This photo was taken the night Mom and Dad met. They saw each other across a crowded room, turned to their companions, and said, “That’s the one I’m going to marry.” One month later, they did marry, and they stayed married, devotedly, 55 years, until my mother’s death from cancer in 2020.
This story fascinated me, and I asked Mom to tell it again and again.
“How did you know?” I begged. If I understood the mechanism, I figured I could repeat it.
She simply smiled and said, “I just knew.” I accepted this. She was my mother. She and Dad still loved each other, so just knowing must be true, real thing.
The Gifts of Intuition
Belief in intuition – just knowing – turns out to be one of my parents’ greatest gifts to me. Because I believed in it, I looked for it. When I felt it, I allowed myself to be guided by it, then believed in it more. The strengthening spiral of looking, finding, trusting, acting, crediting, looking, finding, trusting, etc., has given me –
Clarity at key moments. It worked not just for recognizing my husband (you can read that story in “Recognizing Love”, but for recognizing vocations (“Calling” and “Weaving the Strands Together”), giving birth (“Learning to Birth”), and becoming a better parent (“Learning to Listen”).
Trust in myself. Because intuition has guided me so reliably, I trust myself to know what to do, when. I feel, as Martha Beck says, for what wants to happen. If I feel nothing, I know the thing isn’t ripe yet – the time is wrong, or I need more information.
Faith in my decisions. Last week I wrote about doubting your doubts instead of your goals when things get hard. Well, this week a goal got hard for me! I wondered, “Do I really want this?” The answer was a memory of the moment the goal was made: I just knew I wanted it. I felt a wave of peace, and my doubt melted away. I adjusted my expectations of what pursuing it would entail and carried on.
How to Just Know
None of this is to say I’m infallible – far from it. It’s that intuition is such a big part of how I know what to do, I wanted to share tips on how to recognize and befriend it.

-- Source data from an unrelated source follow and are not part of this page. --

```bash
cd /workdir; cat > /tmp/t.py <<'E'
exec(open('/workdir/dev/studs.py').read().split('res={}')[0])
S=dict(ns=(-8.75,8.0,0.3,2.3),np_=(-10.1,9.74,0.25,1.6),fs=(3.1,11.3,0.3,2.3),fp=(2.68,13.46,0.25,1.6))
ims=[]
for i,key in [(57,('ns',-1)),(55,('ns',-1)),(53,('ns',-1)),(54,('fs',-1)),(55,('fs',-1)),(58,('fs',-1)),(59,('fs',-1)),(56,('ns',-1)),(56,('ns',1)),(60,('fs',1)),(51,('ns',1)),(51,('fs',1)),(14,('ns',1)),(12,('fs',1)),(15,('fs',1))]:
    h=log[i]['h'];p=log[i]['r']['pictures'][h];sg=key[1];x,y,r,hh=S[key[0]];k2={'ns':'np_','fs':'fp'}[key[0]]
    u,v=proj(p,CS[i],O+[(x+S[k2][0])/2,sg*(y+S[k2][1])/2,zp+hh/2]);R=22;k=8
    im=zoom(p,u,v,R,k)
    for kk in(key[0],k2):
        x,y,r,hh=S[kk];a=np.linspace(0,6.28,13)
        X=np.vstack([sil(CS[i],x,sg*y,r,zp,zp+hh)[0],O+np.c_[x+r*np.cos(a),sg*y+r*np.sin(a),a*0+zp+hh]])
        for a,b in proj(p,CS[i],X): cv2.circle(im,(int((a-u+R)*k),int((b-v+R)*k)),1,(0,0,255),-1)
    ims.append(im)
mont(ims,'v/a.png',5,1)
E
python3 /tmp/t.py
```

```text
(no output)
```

Yes, befriend. Intuition is like a kid who wants to be your friend but is shy. Make the first move, softly, and keep encouraging.
Please bring to mind something you would like clarity on, perhaps a goal you’re doubting or another kind of decision you’re mulling. Ask your question and –
- Intuition is quiet and gentle. It does not yell, so quiet yourself and listen. Its messages are kind, sometimes offered in words, like “Rest,” or, “Go for walk,” and sometimes in images, such as memories or visions.
- Intuition feels good in the body. Sometimes lightning bolt-good, sometimes warmer-good. Regardless of the intensity, it feels light, expansive, and grounded.
- Intuition provokes positive emotions. You will feel peace tinged with other positive emotions, sometimes subtle, like relief or contentment, and sometimes powerful, like joy, love, awe.
- Friendships grow with intention and attention. So, set an intention to develop your intuition and pay attention to it. Look for it. What you look for, you find. Take a chance and trust and act on its message, then notice the results and give intuition the credit. Crediting encourages you to keep looking, finding, trusting, acting, and crediting again in a strengthening spiral.
What is intuition exactly, and where does it come from? Honestly, I don’t know. But its gifts have been too clear and miraculous for me to doubt that, even when you don’t understand the mechanism, sometimes, you just know.